Эта программа позволяет вам выбрать количество корзин для использования. Просто добавьте второй номер в командной строке. Я скомпилировал его с помощью gcc -O3, но моя машина настолько слабая, что не могу сказать вам хороших показателей производительности.

Редактировать: Пуф! Моя программа на C волшебным образом превратилась в программу на C ++ с использованием std :: sort!


Вы можете использовать фи для более быстрого stdnormal_cdf.
Александру

Сколько ящиков нужно положить, примерно?
static_rtti

@Alexandru: Я добавил кусочно-линейное приближение к normcdf и набрал только около 5% скорости.
Frud

@static_rtti: Вам не нужно ничего ставить. По умолчанию код выбирает количество бинов, поэтому средний размер бина равен 10/11 из 128 КБ. Слишком мало мусорных ведер, и вы не получите выгоды от разбиения.

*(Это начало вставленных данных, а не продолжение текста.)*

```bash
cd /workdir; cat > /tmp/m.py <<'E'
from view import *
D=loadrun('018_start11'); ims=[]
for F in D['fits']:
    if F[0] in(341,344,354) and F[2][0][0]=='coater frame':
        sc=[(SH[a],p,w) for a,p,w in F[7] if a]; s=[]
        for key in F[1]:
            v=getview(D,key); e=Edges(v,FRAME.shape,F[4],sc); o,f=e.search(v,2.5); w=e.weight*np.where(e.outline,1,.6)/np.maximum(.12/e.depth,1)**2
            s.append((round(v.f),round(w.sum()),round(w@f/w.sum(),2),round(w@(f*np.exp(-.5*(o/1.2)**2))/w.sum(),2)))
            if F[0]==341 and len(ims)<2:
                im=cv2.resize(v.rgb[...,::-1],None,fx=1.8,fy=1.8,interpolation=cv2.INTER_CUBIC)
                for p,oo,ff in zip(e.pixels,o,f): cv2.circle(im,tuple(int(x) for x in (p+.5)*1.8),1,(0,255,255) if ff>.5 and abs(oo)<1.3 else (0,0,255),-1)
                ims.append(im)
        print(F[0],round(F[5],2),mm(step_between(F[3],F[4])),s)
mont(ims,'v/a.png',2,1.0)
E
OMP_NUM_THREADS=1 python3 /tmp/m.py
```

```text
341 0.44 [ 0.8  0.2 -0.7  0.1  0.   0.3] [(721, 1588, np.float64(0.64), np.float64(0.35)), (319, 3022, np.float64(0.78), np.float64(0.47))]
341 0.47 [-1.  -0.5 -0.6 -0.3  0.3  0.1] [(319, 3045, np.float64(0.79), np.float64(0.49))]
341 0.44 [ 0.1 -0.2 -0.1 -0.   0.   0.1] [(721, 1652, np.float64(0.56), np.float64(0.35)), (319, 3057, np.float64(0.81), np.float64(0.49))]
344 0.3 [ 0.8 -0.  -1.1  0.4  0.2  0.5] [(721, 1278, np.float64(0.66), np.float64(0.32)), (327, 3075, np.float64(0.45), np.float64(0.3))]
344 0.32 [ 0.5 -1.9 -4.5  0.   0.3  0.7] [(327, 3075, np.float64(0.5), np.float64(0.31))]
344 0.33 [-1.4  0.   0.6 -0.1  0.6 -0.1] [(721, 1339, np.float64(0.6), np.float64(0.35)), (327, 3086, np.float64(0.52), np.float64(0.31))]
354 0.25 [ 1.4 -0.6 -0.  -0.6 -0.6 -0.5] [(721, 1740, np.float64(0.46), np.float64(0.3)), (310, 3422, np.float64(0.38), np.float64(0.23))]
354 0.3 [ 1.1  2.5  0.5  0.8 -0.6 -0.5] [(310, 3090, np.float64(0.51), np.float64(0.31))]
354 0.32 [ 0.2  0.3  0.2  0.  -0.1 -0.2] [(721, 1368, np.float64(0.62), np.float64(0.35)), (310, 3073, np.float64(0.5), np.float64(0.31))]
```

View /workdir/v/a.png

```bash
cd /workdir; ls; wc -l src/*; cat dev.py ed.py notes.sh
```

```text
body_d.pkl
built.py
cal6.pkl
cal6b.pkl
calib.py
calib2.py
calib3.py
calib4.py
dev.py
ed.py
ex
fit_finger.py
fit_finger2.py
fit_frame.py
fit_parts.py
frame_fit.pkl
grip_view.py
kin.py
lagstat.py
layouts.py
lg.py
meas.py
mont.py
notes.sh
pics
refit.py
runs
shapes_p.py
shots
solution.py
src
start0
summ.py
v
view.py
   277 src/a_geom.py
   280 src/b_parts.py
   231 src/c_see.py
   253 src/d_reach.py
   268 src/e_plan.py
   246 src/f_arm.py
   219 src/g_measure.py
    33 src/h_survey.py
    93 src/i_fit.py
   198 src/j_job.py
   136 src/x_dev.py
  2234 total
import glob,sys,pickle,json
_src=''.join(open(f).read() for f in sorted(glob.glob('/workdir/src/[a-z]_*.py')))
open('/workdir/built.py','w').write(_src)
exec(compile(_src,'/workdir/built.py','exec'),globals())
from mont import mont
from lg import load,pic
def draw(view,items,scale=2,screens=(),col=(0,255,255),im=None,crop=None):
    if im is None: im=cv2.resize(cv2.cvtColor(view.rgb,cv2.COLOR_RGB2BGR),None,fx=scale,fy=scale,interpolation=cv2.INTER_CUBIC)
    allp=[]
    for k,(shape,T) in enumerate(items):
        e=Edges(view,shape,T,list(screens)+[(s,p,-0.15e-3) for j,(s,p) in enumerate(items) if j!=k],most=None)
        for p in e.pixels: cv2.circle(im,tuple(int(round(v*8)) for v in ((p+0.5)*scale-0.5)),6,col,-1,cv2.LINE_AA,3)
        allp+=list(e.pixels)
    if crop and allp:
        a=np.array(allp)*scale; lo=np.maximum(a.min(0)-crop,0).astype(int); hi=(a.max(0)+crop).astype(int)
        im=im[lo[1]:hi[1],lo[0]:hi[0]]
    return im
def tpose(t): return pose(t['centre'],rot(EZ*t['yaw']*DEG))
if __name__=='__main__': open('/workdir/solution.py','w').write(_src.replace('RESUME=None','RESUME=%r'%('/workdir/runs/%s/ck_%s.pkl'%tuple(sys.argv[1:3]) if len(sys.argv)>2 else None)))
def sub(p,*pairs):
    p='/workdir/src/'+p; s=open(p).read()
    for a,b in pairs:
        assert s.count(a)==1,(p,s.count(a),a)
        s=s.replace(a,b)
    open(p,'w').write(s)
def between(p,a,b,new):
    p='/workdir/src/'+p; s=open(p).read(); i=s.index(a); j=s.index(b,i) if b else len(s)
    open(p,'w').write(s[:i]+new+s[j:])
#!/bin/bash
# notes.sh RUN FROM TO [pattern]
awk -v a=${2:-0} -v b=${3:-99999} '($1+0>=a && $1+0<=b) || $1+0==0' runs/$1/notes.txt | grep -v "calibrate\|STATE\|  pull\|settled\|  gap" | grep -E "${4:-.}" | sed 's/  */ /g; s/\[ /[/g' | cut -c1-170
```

Слишком много, и фаза раздела замедляется из-за переполнения кэша.
Frud

10.6s! Я попытался немного поиграть с количеством бинов, и я получил лучшие результаты с 5000 (немного больше значения по умолчанию 3356). Я должен сказать, что ожидал увидеть гораздо лучшую производительность для вашего решения ... Может быть, дело в том, что вы используете qsort вместо потенциально более быстрого решения std :: sort C ++?
static_rtti

1

Взгляните на реализацию сортировки по основанию от Michael Herf ( Radix Tricks ). На моей машине сортировка была в 5 раз быстрее по сравнению с std::sortалгоритмом в моем первом ответе. Имя функции сортировки является RadixSort11.

int main(void)
{
    std::ifstream ifs("C:\\Temp\\gaussian.dat", std::ios::binary | std::ios::in);
    std::vector<float> v;
    v.reserve(50000000);
    double d;
    while (ifs.read(reinterpret_cast<char*>(&d), sizeof(double)))
        v.push_back(static_cast<float>(d));
    std::vector<float> vres(v.size(), 0.0);
    clock_t c0 = clock();
    RadixSort11(&v[0], &vres[0], v.size());
    std::cout << "Finished after: "
              << static_cast<double>(clock() - c0) / CLOCKS_PER_SEC << std::endl;
    return 0;
}
Используя наш сайт, вы подтверждаете, что прочитали и поняли нашу Политику в отношении файлов cookie и Политику конфиденциальности.
Licensed under cc by-sa 3.0 with attribution required.